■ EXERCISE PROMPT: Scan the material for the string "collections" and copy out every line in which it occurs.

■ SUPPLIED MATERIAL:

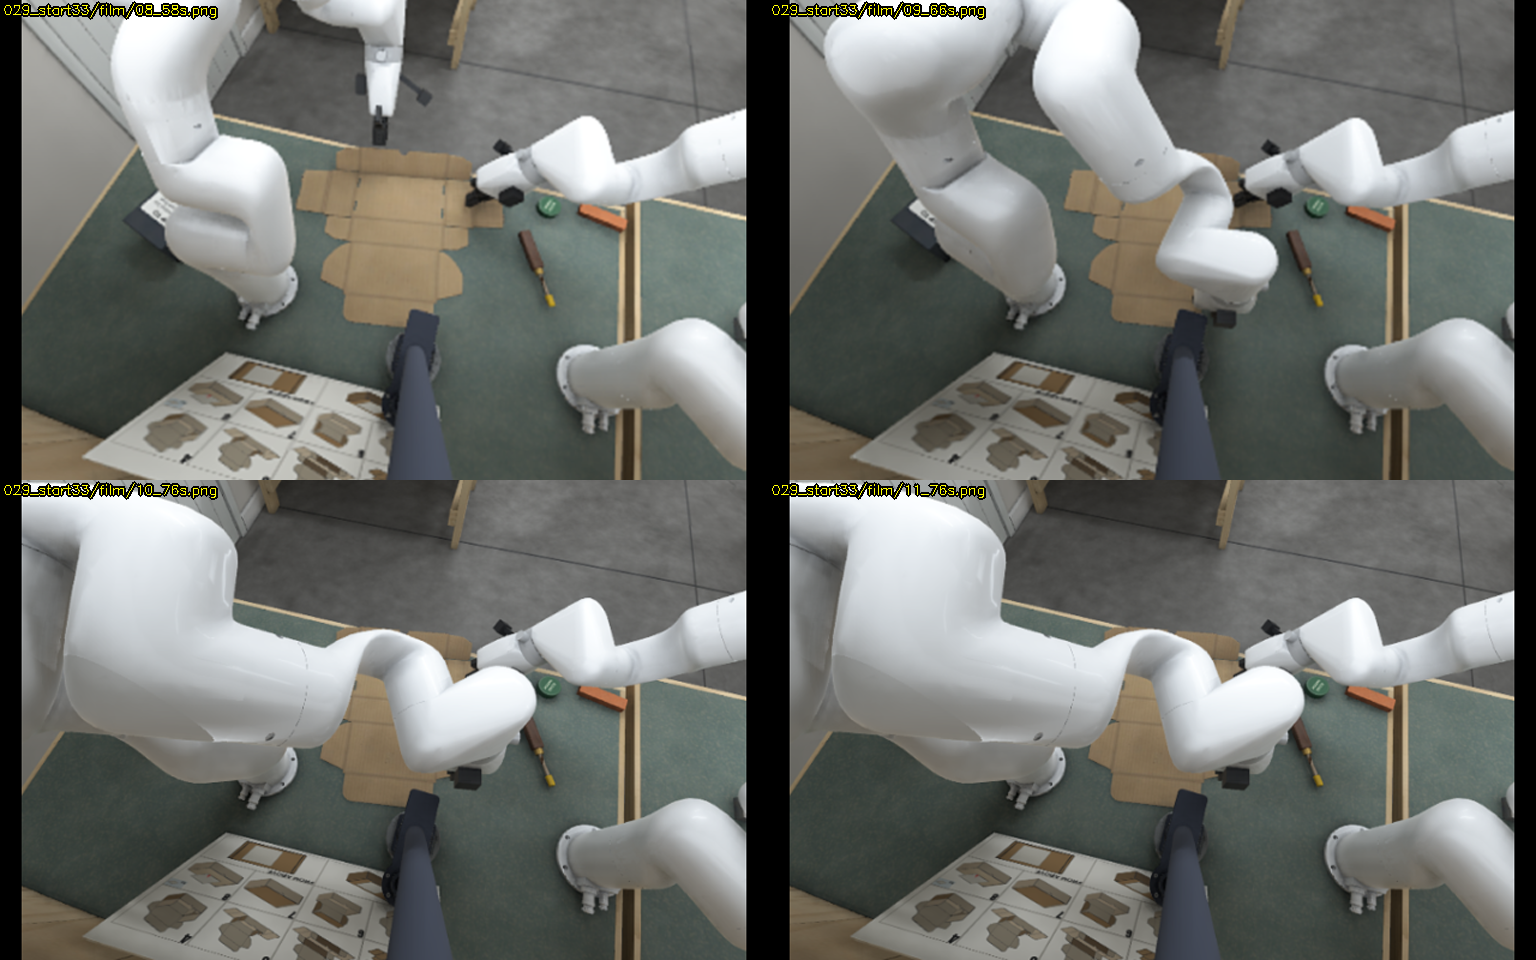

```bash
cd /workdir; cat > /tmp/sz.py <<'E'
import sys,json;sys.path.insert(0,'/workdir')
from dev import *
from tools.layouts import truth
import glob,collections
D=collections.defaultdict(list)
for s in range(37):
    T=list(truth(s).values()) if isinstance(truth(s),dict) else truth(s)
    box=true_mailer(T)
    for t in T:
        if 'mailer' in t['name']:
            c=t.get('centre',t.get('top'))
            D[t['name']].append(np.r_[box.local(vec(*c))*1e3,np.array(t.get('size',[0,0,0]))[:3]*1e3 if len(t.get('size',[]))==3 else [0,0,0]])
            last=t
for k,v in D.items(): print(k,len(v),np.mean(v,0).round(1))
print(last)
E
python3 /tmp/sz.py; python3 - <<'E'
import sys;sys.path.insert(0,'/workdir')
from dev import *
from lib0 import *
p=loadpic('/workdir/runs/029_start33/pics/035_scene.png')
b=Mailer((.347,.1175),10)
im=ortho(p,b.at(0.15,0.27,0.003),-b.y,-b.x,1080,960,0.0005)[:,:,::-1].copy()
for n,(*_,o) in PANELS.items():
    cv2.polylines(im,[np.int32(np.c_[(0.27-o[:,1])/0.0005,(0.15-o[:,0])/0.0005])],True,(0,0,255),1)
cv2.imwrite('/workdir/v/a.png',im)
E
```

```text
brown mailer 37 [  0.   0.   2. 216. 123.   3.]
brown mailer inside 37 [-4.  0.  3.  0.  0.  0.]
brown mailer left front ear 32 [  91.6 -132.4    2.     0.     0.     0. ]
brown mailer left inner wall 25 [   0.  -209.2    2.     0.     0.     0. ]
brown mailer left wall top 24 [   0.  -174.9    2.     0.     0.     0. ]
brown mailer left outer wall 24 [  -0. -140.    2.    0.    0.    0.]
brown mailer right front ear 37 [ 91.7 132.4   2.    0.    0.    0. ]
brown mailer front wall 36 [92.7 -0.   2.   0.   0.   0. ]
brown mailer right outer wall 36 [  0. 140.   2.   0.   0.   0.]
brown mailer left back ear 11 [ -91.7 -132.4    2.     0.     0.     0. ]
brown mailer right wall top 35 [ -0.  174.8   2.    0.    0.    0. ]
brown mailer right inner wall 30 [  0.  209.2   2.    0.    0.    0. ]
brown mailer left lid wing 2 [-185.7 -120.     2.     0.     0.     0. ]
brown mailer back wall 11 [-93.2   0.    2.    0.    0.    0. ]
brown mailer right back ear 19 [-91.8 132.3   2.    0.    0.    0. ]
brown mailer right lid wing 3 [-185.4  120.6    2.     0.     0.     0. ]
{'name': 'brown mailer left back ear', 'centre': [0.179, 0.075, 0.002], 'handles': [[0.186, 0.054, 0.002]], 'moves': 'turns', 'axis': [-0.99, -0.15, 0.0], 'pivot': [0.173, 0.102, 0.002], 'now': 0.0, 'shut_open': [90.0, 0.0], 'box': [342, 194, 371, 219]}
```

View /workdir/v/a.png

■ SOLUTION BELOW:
import glob,collections
D=collections.defaultdict(list)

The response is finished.